Всякий, кто писал гениально, видел духов. Ибо если бы он воспринимал действительность, то он приспособился бы к человеческому мнению вообще или к заблуждениям своего времени, не выражался бы метко в каждом слове, совершенно наперекор и этому мнению, и этим заблуждениям, и не проходил бы часто мимо господствующего заблуждения, не удостаивая его заметить, хотя бы в форме противоречия.
Обилие цитат увеличивает наше притязание на ученость, но уменьшает притязание на оригинальность, — а что́ такое ученость в сравнении с оригинальностью! Оттого цитатами надо пользоваться только там, где мы действительно нуждаемся в чужом авторитете. Иначе же, когда мы подтверждаем свое мнение аналогичным изречением какого-нибудь прежнего великого писателя, то зависть сейчас же представит дело так, будто мы и самую мысль почерпнули только из этого источника (так поступил, например, Ретце с одним словом Якоба Беме). Итак, если мы находим, что великие прежние авторы держатся одного мнения с нами, то это очень пригодно для того, чтобы укрепить и поощрить нас в нашей уверенности, что наши мысли верны.

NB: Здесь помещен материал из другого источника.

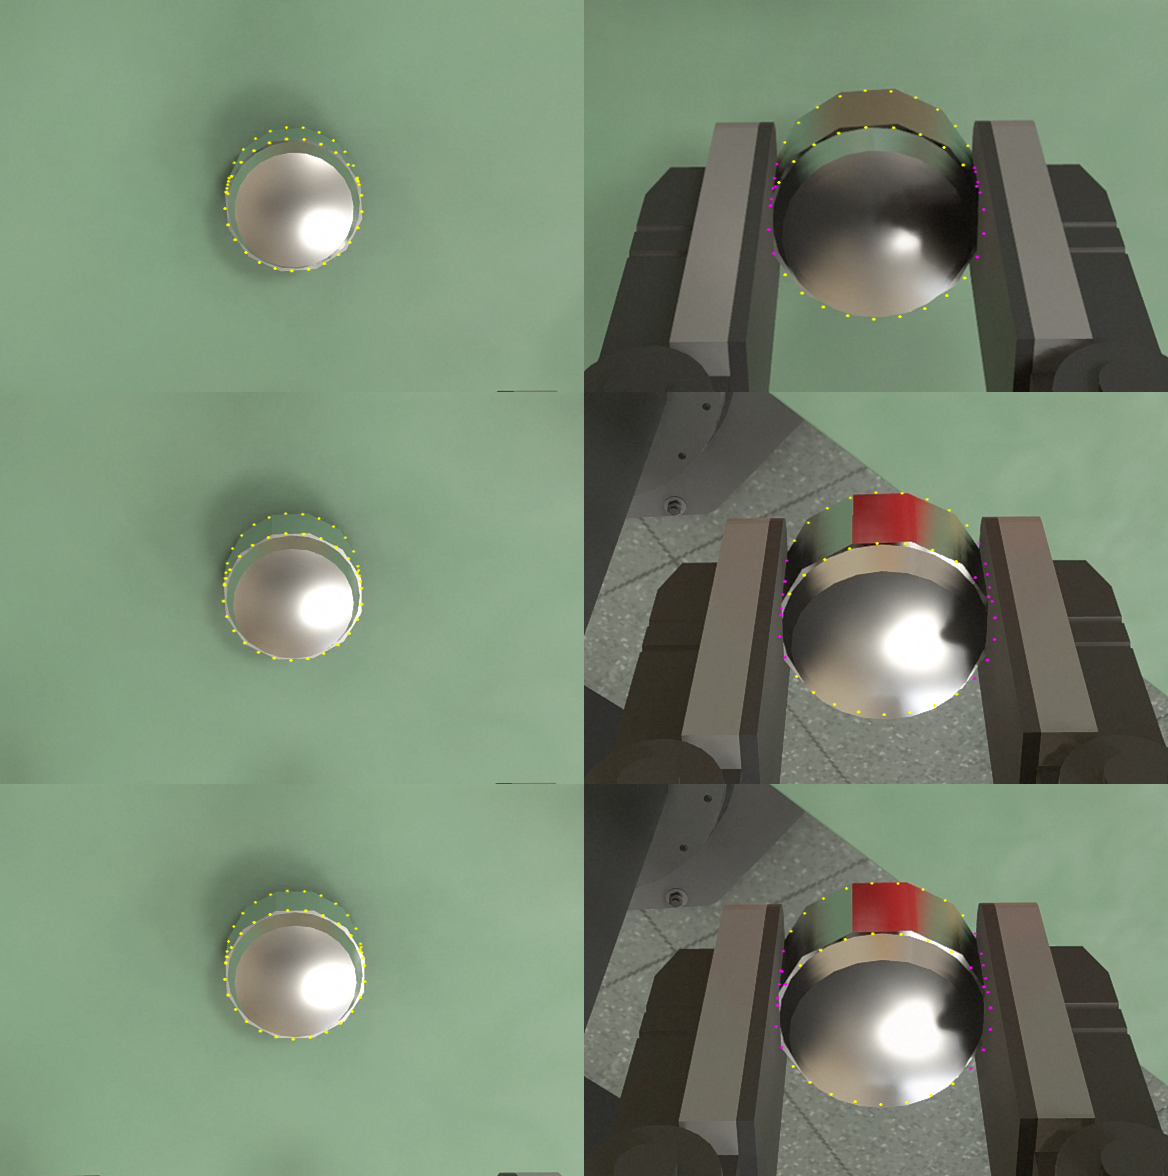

Но цитировать этих авторов не следует, исключая особые случаи, — например, Физиологию Шталя, и вообще цитировать надо больше из тех специальностей, которые нам совершенно чужды, чем из нашей собственной. Ибо если мы правы, то право останется на нашей стороне и без ссылок на прежние сходные изречения. Ведь коль скоро с нами истина, то какое же значение может иметь еще и то, что на нашей стороне еще и тот или иной автор, как бы он ни был велик? Это всегда только αυτος εφα и никогда не признается всеми без исключения.
Все мысли, которые я написал, возникли по внешнему поводу, большей частью по поводу какого-нибудь интуитивного впечатления, и высказал я их, исходя от объективной точки зрения, не заботясь о том, куда они могут привести; но все-таки они похожи на радиусы, которые, исходя из периферии, все направляются к одному центру, т. е. к основным идеям моего учения: к ним ведут они с самых различных сторон и точек зрения.
Существуют мысли, которые, сами по себе и взятые как такие, не стоили бы того, чтобы их записать, но которые сделал необходимыми известный контекст. Из такого цемента состоит, по меньшей мере, половина почти каждой книги. — Наоборот, если бы можно было составить свой текст сплошь из таких мыслей, которые уже исключительно ради них самих были бы достойны того, чтобы их записать, и если бы они в самом деле были записаны и действовали затем все вместе, так что ценное было бы в то же время и необходимым и наоборот, по аналогии с органической природой, где εξ αναγκης представляет вместе с тем и χαριν του βελτιονος, — то это было бы чудо, как стена, вылитая из расплавленных камней.
Чем больше в книге разных тире, тем меньше мыслей.